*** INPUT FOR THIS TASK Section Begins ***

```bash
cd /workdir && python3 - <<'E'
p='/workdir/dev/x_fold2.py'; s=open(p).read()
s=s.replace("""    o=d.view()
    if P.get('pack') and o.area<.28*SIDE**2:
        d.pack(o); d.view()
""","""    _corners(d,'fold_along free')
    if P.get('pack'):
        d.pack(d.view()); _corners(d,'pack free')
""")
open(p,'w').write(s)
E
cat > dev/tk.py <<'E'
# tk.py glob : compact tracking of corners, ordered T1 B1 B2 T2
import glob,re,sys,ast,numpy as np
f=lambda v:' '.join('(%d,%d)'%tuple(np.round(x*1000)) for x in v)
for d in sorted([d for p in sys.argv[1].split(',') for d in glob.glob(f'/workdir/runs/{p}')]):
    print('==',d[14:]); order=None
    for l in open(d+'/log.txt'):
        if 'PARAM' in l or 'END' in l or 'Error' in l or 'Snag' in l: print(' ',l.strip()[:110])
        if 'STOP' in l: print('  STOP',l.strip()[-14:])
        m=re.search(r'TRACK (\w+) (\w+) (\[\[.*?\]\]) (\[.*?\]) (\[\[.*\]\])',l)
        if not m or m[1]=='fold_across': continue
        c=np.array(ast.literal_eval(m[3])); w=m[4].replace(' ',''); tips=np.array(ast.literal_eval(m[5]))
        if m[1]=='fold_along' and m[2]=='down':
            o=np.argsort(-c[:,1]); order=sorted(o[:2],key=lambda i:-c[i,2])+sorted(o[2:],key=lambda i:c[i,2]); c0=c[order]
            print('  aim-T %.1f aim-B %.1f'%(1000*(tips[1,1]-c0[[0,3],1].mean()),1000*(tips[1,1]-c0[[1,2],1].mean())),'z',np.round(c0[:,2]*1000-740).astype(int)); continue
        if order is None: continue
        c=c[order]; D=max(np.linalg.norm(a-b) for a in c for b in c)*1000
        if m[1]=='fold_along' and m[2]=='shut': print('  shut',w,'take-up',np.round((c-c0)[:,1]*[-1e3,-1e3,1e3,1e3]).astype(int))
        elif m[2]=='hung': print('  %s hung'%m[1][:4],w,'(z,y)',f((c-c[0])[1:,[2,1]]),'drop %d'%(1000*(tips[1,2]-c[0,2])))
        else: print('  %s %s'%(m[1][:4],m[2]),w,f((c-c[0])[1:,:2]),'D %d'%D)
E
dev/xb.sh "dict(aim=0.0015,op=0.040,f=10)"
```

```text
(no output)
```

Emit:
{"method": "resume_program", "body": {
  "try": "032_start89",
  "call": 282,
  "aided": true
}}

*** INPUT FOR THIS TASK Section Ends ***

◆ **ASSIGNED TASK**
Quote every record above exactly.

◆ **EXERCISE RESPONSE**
```bash
cd /workdir && python3 - <<'E'
p='/workdir/dev/x_fold2.py'; s=open(p).read()
s=s.replace("""    o=d.view()
    if P.get('pack') and o.area<.28*SIDE**2:
        d.pack(o); d.view()
""","""    _corners(d,'fold_along free')
    if P.get('pack'):
        d.pack(d.view()); _corners(d,'pack free')
""")
open(p,'w').write(s)
E
cat > dev/tk.py <<'E'
# tk.py glob : compact tracking of corners, ordered T1 B1 B2 T2
import glob,re,sys,ast,numpy as np
f=lambda v:' '.join('(%d,%d)'%tuple(np.round(x*1000)) for x in v)
for d in sorted([d for p in sys.argv[1].split(',') for d in glob.glob(f'/workdir/runs/{p}')]):
    print('==',d[14:]); order=None
    for l in open(d+'/log.txt'):
        if 'PARAM' in l or 'END' in l or 'Error' in l or 'Snag' in l: print(' ',l.strip()[:110])
        if 'STOP' in l: print('  STOP',l.strip()[-14:])
        m=re.search(r'TRACK (\w+) (\w+) (\[\[.*?\]\]) (\[.*?\]) (\[\[.*\]\])',l)
        if not m or m[1]=='fold_across': continue
        c=np.array(ast.literal_eval(m[3])); w=m[4].replace(' ',''); tips=np.array(ast.literal_eval(m[5]))
        if m[1]=='fold_along' and m[2]=='down':
            o=np.argsort(-c[:,1]); order=sorted(o[:2],key=lambda i:-c[i,2])+sorted(o[2:],key=lambda i:c[i,2]); c0=c[order]
            print('  aim-T %.1f aim-B %.1f'%(1000*(tips[1,1]-c0[[0,3],1].mean()),1000*(tips[1,1]-c0[[1,2],1].mean())),'z',np.round(c0[:,2]*1000-740).astype(int)); continue
        if order is None: continue
        c=c[order]; D=max(np.linalg.norm(a-b) for a in c for b in c)*1000
        if m[1]=='fold_along' and m[2]=='shut': print('  shut',w,'take-up',np.round((c-c0)[:,1]*[-1e3,-1e3,1e3,1e3]).astype(int))
        elif m[2]=='hung': print('  %s hung'%m[1][:4],w,'(z,y)',f((c-c[0])[1:,[2,1]]),'drop %d'%(1000*(tips[1,2]-c[0,2])))
        else: print('  %s %s'%(m[1][:4],m[2]),w,f((c-c[0])[1:,:2]),'D %d'%D)
E
dev/xb.sh "dict(aim=0.0015,op=0.040,f=10)"
```

```text
(no output)
```

Emit:
{"method": "resume_program", "body": {
  "try": "032_start89",
  "call": 282,
  "aided": true
}}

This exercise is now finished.